Durante la "swing era" i problemi razziali rimangono momentaneamente in sordina e bianchi e neri intravedono una possibile soluzione di convivenza. Lo swing, suonato prevalentemente da bianchi ma anche da neri, fa da colonna sonora a questa momentanea tregua.
Gli Stati Uniti, del resto, stanno combattendo una guerra, seppure a migliaia di chilometri di distanza, e quindi non si possono occupare dei problemi interni tra cui, in primis, quello razziale. Inoltre le truppe statunitensi sono in Europa anche per dare una lezione di civiltà nei confronti del razzismo nazista, quindi devono dare un buon esempio di pacifica convivenza multietnica. Nonostante ciò le discriminazioni razziali sono sempre latenti sia tra i militari in guerra che in patria e sfociano spesso in tumulti e scontri sanguinosi nei ghetti delle città del nord e del sud. I più violenti avvengono nel
1943
a Detroit ove si era verificata in quegli anni una consistente concentrazione di operai neri. AI termine degli scontri si contano 34 morti di cui 25 neri.
Sul fronte musicale c'è da segnalare la massiccia diffusione dello swing attraverso la radio ed i "V disc" cioè i dischi prodotti in America per la quinta armata in Europa. A causa di un lunghissimo sciopero del sindacato americano dei musicisti, che rivendicava un migliore trattamento economico dei "turnisti" e dei compositori di studio, i "V disc" rimangono praticamente l'unico esempio su disco del miglior jazz degli ultimi anni di guerra.
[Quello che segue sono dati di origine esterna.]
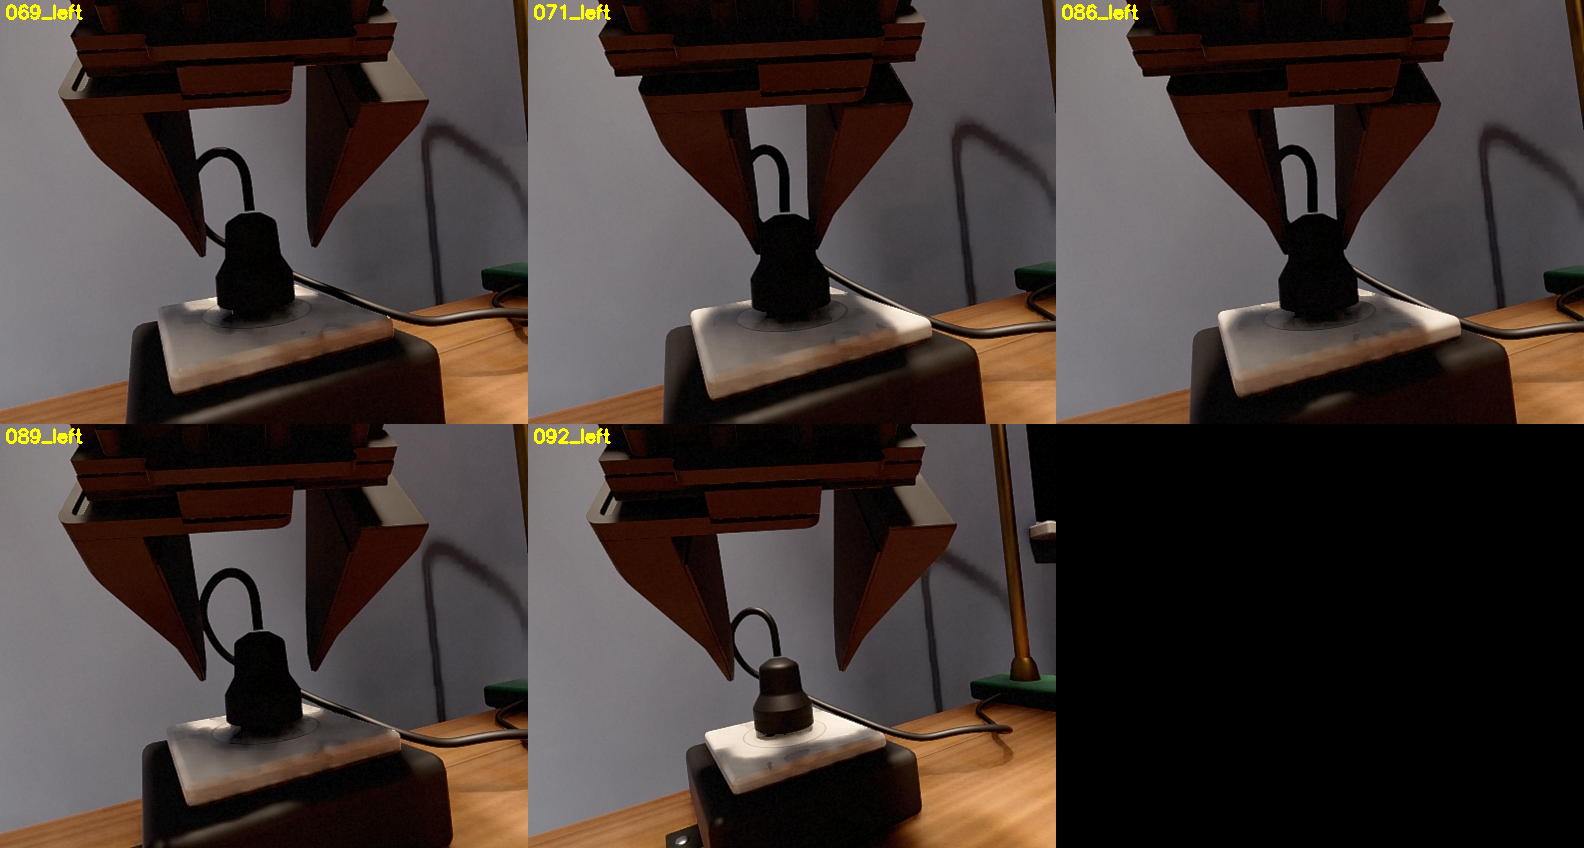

L'Europa, che aveva avuto modo di conoscere appena la musica d'oltreoceano nel corso delle tournée dei primi anni trenta dei grandi jazzisti come
Ellington e Armstrong, ora può immergersi completamente nella musica americana, scoprendo soprattutto il jazz edulcorato di
Glenn Miller ma anche, sebbene in misura minore, le esperienze delle orchestre e dei solisti neri (Coleman
Hawkins, Fatz Waller, Art Tatum, Lester Young, Count Basie, Duke).
Proprio con la morte di Glenn Miller nel
1944, anno dello sbarco in Normandia, si fa coincidere anche la fine dello swing e l'inizio del nuovo corso musicale rivoluzionario: il bebop.
Già da qualche mese infatti suonavano stabilmente nei locali della 52a strada di New York alcuni musicisti neri come il trombettista
Dizzy Gillespie e il bassista Oscar Pettiford, il pianista Thelonious Monk, il batterista Kenny Clarke e lo straordinario sassofonista Charlie Parker.
A dir la verità parecchi di loro si esibivano già dal
1940, anno di riapertura del mitico
MINTON'S (jazz club della 118a strada ovest di New York), nel corso di interminabili jam a notte tarda, quando i musicisti erano ormai in libera uscita dai "gigs" commerciali.
Molti di loro provenivano dalla big band di Earl Hines come Gillespie,
Benny Harris, Benny Green e Charlie Parker (che suonava originariamente il sax tenore). L'orchestra di Hines di quegli anni eseguiva già alcune composizioni bebop come
Salt Peanuts, ma purtroppo non ci ha lasciato documentazioni discografiche.
L'effetto causato sul mondo musicale è straordinario anche se, inizialmente, il pubblico è formato soprattutto da colleghi musicisti vogliosi di capire i meccanismi di quella musica indiavolata.
I brani privilegiano dei tempi fast a velocità di metronomo inconcepibili fino a qualche anno prima; i temi, quasi sempre songs in 32 misure o blues ampiamente rivisitati, sono eseguiti all'unisono da tromba e sax all'inizio e alla fine del brano, mentre durante l'esecuzione si alternano gli assoli dei vari solisti sulla forma ciclica della canzone (AABA oppure ABAC)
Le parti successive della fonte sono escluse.